The Core Knowledge Sequence represents our best effort to identify and describe the specific core of shared knowledge that all children should learn in U.S. schools. The Sequence is intended to help children establish strong foundations of knowledge grade by grade from preschool through grade eight.

The Core Knowledge Sequence is distinguished from other curriculum guidelines by these 3 factors:

  1. It’s Content-Specific – The Sequence is not a list of facts, events, and dates to be memorized. It is a guide to content from grade to grade, designed to encourage steady academic growth and progress as children build knowledge and develop skills year after year.
  2. It’s CumulativeThe Core Knowledge Sequence provides a clear outline of content to be learned from preschool through grade eight.

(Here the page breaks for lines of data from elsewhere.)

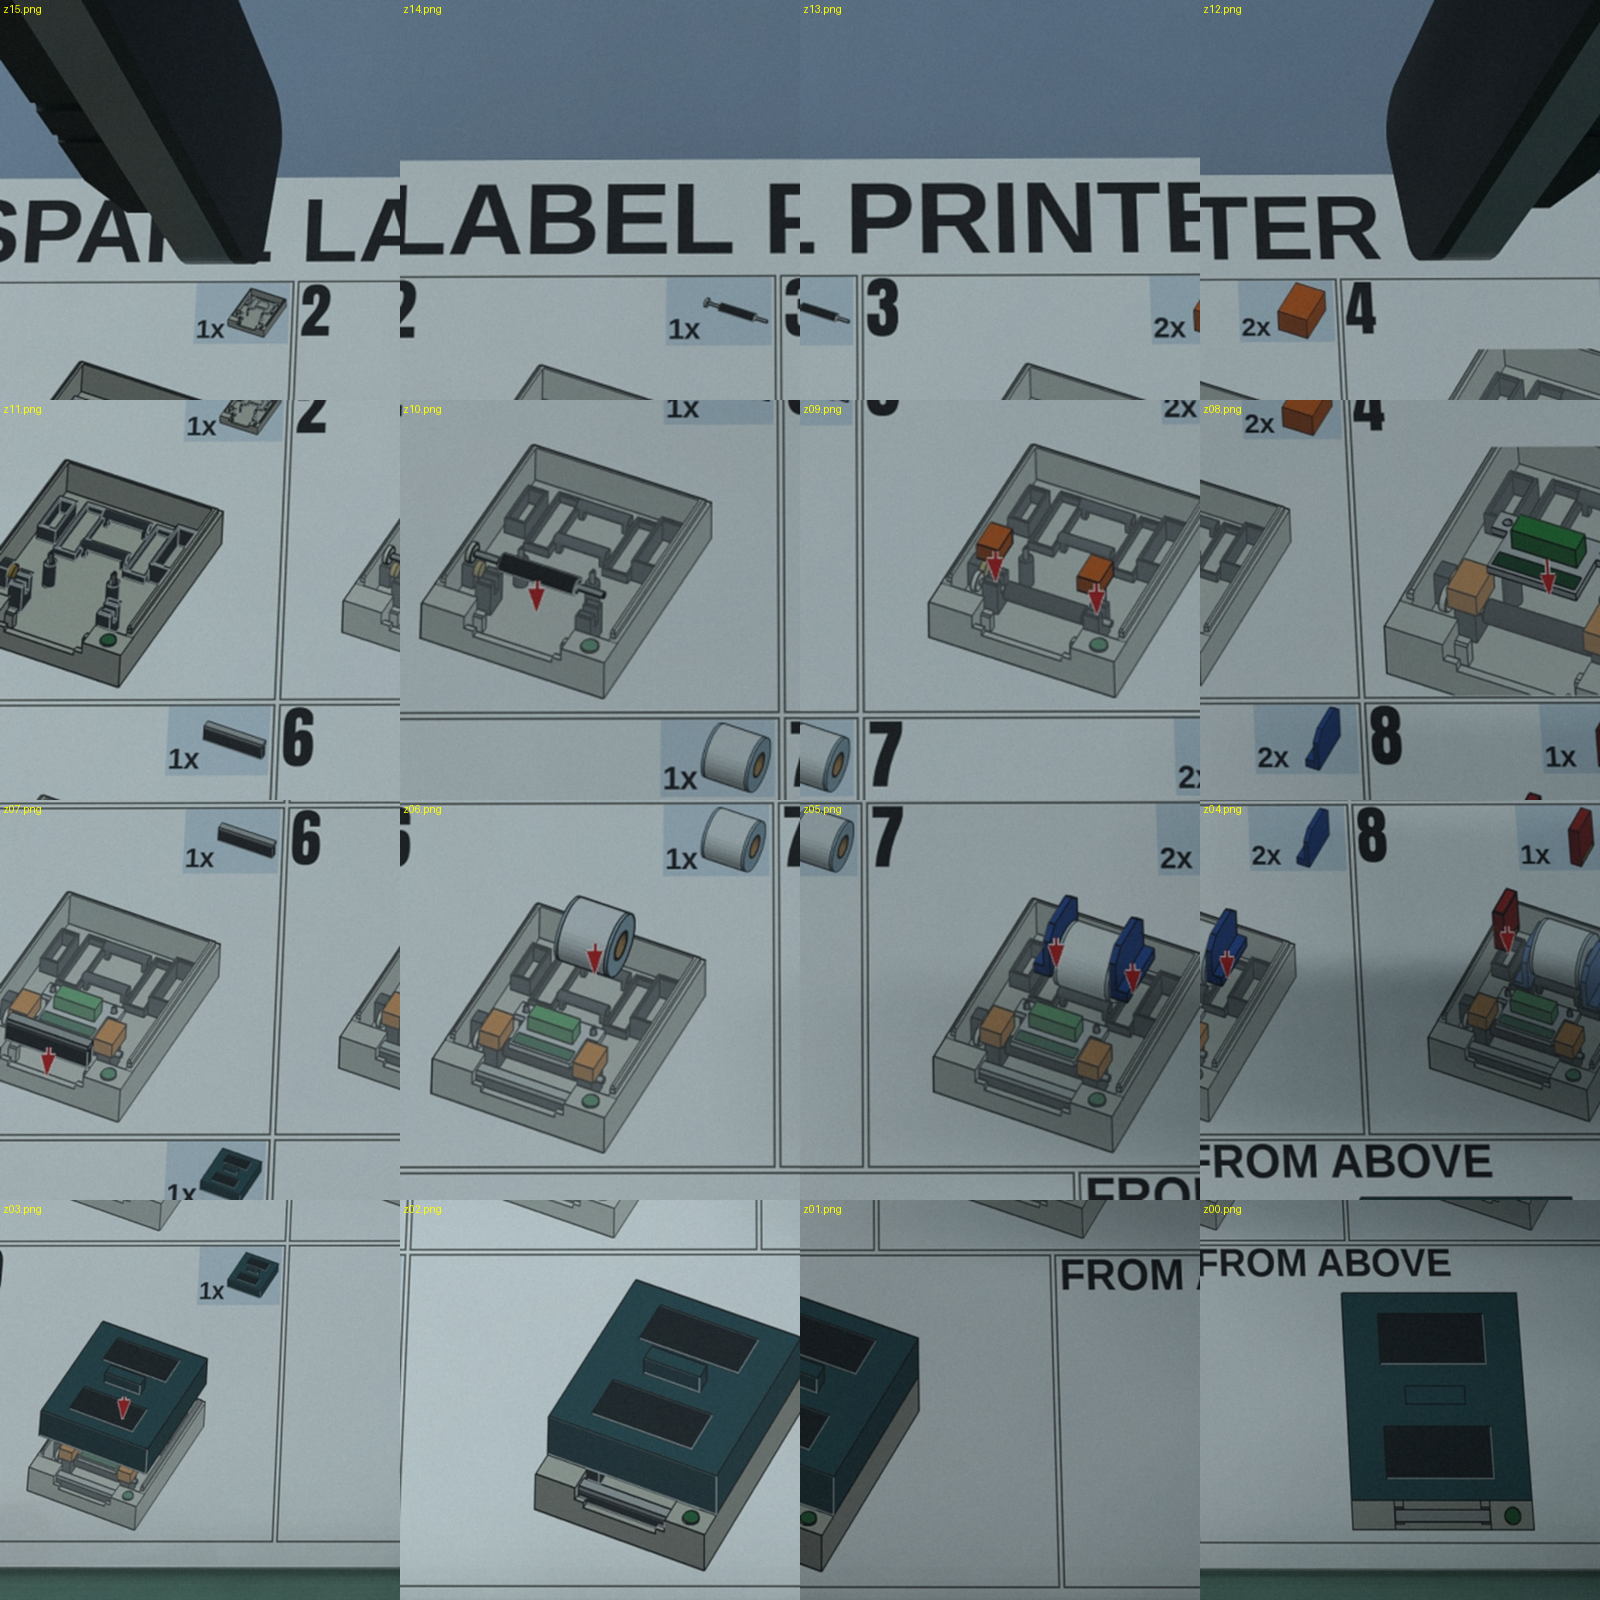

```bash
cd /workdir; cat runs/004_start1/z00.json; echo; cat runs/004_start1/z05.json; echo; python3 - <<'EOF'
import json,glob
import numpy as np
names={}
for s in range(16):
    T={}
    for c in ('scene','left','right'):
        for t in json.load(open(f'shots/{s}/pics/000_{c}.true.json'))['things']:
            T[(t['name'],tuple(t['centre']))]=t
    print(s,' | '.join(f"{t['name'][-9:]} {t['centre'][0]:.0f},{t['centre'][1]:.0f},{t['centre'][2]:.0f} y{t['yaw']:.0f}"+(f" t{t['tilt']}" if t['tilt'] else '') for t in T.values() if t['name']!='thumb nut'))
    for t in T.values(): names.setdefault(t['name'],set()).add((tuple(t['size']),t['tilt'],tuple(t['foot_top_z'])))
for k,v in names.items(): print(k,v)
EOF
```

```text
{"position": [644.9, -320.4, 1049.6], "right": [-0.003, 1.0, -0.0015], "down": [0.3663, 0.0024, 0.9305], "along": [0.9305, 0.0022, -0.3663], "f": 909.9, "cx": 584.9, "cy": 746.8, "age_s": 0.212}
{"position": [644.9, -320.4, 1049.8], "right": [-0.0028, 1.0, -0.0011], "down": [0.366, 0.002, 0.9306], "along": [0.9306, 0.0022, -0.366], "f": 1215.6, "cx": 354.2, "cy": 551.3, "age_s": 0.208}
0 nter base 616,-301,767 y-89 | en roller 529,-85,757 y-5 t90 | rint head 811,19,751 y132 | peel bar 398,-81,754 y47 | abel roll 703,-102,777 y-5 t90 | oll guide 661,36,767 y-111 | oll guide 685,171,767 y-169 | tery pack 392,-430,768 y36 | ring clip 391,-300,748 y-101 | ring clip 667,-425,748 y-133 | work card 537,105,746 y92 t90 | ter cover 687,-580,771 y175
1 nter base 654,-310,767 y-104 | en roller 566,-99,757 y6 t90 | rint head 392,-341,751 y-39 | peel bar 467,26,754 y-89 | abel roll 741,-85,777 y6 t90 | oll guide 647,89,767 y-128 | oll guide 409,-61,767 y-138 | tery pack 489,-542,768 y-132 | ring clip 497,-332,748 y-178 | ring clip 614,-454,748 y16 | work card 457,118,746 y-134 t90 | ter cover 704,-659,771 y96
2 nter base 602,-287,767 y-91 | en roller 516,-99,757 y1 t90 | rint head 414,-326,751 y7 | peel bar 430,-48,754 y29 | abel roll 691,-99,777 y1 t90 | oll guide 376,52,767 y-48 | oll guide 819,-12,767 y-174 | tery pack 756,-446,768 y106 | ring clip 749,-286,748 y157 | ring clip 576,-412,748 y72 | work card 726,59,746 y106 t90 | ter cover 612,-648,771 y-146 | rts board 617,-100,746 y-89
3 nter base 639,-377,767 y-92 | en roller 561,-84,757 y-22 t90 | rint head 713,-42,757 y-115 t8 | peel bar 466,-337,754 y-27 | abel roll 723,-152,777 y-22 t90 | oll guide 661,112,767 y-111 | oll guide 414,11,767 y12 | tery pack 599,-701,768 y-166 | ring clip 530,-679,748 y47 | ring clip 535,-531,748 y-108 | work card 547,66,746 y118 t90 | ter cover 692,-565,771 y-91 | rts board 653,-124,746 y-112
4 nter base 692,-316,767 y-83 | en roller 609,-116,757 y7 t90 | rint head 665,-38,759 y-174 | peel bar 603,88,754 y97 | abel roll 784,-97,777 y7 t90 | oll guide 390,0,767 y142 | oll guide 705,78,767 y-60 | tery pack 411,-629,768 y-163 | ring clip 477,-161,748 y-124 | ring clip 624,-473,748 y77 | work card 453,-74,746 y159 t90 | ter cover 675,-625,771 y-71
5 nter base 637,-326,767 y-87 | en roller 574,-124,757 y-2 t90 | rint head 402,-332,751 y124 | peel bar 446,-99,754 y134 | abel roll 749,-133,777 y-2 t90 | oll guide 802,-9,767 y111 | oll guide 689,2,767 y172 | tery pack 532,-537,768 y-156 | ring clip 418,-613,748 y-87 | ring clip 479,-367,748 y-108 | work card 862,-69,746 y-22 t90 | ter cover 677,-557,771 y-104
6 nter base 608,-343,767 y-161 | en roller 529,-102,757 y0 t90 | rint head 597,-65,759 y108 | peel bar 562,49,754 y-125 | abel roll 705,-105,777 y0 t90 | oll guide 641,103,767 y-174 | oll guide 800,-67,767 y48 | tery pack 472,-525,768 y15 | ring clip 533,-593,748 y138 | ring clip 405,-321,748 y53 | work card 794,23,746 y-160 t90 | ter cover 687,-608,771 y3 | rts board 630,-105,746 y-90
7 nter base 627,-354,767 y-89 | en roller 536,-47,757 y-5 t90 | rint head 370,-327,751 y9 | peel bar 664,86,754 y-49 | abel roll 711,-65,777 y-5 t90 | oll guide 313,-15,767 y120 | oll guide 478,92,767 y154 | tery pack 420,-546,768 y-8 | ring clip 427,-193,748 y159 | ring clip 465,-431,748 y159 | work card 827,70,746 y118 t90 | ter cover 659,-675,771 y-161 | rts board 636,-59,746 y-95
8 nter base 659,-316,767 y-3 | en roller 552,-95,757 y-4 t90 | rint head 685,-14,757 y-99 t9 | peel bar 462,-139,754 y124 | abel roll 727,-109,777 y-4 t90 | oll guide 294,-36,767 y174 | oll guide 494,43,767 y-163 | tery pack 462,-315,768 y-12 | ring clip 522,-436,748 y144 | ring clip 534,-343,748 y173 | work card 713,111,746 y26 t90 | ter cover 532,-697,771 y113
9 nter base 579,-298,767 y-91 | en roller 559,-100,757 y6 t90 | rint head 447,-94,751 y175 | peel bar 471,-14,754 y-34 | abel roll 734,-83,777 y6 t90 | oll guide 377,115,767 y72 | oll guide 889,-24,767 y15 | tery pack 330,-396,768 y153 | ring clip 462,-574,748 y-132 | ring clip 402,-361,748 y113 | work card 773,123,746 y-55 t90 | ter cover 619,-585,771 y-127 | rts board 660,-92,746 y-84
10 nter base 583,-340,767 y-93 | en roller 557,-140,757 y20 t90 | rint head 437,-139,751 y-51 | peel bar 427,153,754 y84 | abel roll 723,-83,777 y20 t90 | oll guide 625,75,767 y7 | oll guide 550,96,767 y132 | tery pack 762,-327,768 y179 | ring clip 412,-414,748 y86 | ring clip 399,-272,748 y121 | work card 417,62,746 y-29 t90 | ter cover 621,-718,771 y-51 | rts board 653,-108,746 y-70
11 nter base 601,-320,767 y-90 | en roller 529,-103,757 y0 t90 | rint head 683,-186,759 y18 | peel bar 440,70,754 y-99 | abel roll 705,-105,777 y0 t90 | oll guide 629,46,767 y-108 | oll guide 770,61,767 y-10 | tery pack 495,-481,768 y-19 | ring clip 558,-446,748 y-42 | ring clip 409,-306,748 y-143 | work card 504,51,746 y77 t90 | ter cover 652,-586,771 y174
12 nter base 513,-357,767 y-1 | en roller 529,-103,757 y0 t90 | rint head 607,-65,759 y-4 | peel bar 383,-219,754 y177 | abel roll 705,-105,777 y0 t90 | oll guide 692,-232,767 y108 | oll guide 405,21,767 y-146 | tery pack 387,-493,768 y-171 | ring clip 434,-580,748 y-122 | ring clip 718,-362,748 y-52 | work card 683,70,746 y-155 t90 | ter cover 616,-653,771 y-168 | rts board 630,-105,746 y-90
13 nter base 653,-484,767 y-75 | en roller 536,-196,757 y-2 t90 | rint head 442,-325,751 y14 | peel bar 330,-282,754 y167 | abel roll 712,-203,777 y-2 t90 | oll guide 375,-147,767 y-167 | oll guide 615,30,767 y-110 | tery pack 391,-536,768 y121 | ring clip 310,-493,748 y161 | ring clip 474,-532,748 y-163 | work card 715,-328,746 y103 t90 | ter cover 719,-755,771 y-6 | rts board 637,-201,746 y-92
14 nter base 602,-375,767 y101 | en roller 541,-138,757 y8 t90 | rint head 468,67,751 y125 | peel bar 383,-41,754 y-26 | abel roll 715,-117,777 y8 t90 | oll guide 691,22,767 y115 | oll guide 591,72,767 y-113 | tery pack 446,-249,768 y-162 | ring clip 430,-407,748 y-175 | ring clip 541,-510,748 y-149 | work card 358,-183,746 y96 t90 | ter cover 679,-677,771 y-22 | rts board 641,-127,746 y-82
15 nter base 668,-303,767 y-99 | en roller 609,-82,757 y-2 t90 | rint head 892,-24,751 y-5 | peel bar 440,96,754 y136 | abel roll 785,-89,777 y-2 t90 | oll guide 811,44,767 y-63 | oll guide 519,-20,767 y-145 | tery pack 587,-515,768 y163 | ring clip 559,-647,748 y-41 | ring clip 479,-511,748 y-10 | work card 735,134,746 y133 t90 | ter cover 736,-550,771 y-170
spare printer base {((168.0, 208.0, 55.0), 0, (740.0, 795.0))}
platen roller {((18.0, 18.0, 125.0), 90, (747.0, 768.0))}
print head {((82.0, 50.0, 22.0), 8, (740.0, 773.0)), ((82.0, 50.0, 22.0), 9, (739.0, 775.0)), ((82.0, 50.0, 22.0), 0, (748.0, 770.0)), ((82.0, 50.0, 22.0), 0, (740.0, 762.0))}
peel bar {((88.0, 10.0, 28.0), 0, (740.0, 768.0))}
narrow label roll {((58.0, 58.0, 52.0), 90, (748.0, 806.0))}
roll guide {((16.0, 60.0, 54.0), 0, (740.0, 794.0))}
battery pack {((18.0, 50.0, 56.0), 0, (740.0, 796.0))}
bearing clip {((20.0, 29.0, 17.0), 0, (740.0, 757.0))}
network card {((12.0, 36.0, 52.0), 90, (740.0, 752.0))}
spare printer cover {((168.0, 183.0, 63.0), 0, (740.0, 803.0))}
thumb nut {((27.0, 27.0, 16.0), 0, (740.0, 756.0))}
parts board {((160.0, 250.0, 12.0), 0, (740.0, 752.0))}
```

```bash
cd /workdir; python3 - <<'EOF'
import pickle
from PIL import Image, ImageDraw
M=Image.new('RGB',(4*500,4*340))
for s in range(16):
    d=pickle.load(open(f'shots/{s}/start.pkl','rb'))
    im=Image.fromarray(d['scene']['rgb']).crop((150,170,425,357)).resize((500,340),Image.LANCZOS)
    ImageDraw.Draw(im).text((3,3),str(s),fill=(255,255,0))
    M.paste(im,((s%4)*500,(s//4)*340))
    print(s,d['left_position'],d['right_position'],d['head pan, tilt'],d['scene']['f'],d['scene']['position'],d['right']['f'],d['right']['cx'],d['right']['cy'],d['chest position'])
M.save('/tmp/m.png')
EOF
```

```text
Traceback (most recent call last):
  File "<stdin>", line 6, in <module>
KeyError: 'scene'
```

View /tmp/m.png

Knowledge, language, and skills build cumulatively from grade to grade. This cumulative building of knowledge helps ensure that children enter each new grade ready to learn.
  3. It’s Coherent – In the United States, especially in language arts instruction, curriculum tends to be fragmentary and disconnected. Such incoherence can hinder learning and vocabulary acquisition. It also leads to the repetitions and gaps that too many children experience in their early education.  In contrast, the Core Knowledge Sequence provides a coherent approach to building knowledge within a grade level and across grade levels.

(taken from Core Knowledge Foundation)

D49 School of Choice Information

For parents/guardians whose child(ren) currently attend a coordinated (neighborhood) school but are interested in having them attend the following charter schools: Grand Peak Academy (GPA), Liberty Tree Academy (LTA) or Pikes Peak School of Expeditionary Learning (PPSEL):
A new registration and school of choice applications are not required. These charter schools utilize the same registration and student information systems. If you seek and are granted acceptance into GPA, LTA or PPSEL, they will work with the previous school to transfer the enrollment over.